Building a transaction-based benchmark from forward rates requires proprietary modelling or interpolation and is described by one critic as “trying to fit a square peg in a round hole”.
To incorporate forward-starting instruments, IHS Markit constructs a base curve using futures settlement levels and overlays it with swap transactions. Forward-starting instruments are then assigned on the appropriate business days to which they relate and the rates are compounded up to the appropriate periods. For example, a spot-starting one-month swap comprises 20 to 22 observation days, which would all be inputs into the benchmark. A one-month swap starting in two weeks’ time would be allocated only to the last two weeks of that period, with the rate compounded up for those business days it relates to.
The aim, according to IHS Markit, is to maximise data quantity and quality. By using futures, spot and forward-starting OIS, the rate combines high trade count and high notional. On a typical day, the number of futures trades is around five times higher than the number of OIS trades, while volume of OIS transactions is around 10 times that seen in futures markets.

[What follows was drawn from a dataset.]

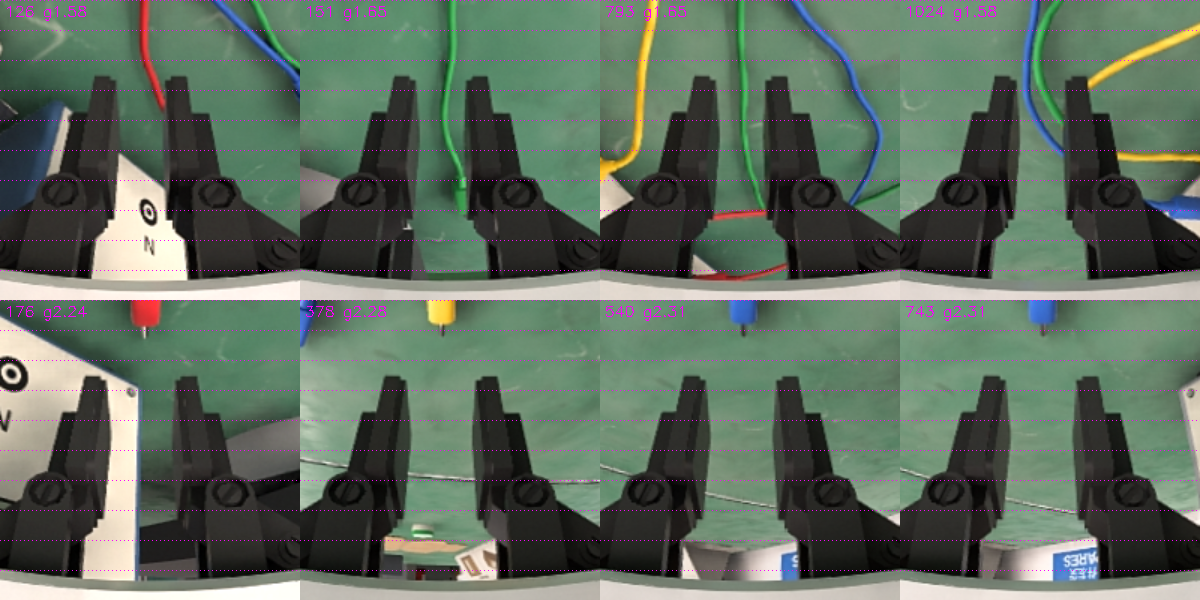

Futures and OIS are quite complementary with different trading styles, different participants and the number and size of transactions is quite differentMarcus Schüler, IHS Markit
“Futures and OIS are quite complementary with different trading styles, different participants and the number and size of transactions is quite different,” says Marcus Schüler, head of benchmarks at IHS Markit. “When you look at BMR and Iosco principles, we feel that quantity and size of trades makes it a very robust benchmark, so we like the combination of the two.”
Critics counter that the interpolation method makes it hard for users to model the benchmark to check the validity of rates or predict future price movements.
Some even question why IHS Markit would take the trouble to produce a rate that goes against the methodology recommended by the UK regulator, particularly as the benchmark will be relevant for only an estimated 10% of loans by value, according to a January paper by the working group on sterling risk-free rates.
“All these methodologies are fine and replicable and will work for the limited usage that term Sonia is going to have. But if the [Clob-based] model laid out by the working group is what banks and end-users thought made the most sense, why fight that when you’re producing a credible rate that is only going to have a niche usage?” says a second benchmark expert.
However, it’s not clear how – or whether – regulators will stop lenders and borrowers from using a BMR- and Iosco-compliant benchmark more widely if participants end up coalescing around one of the term rates.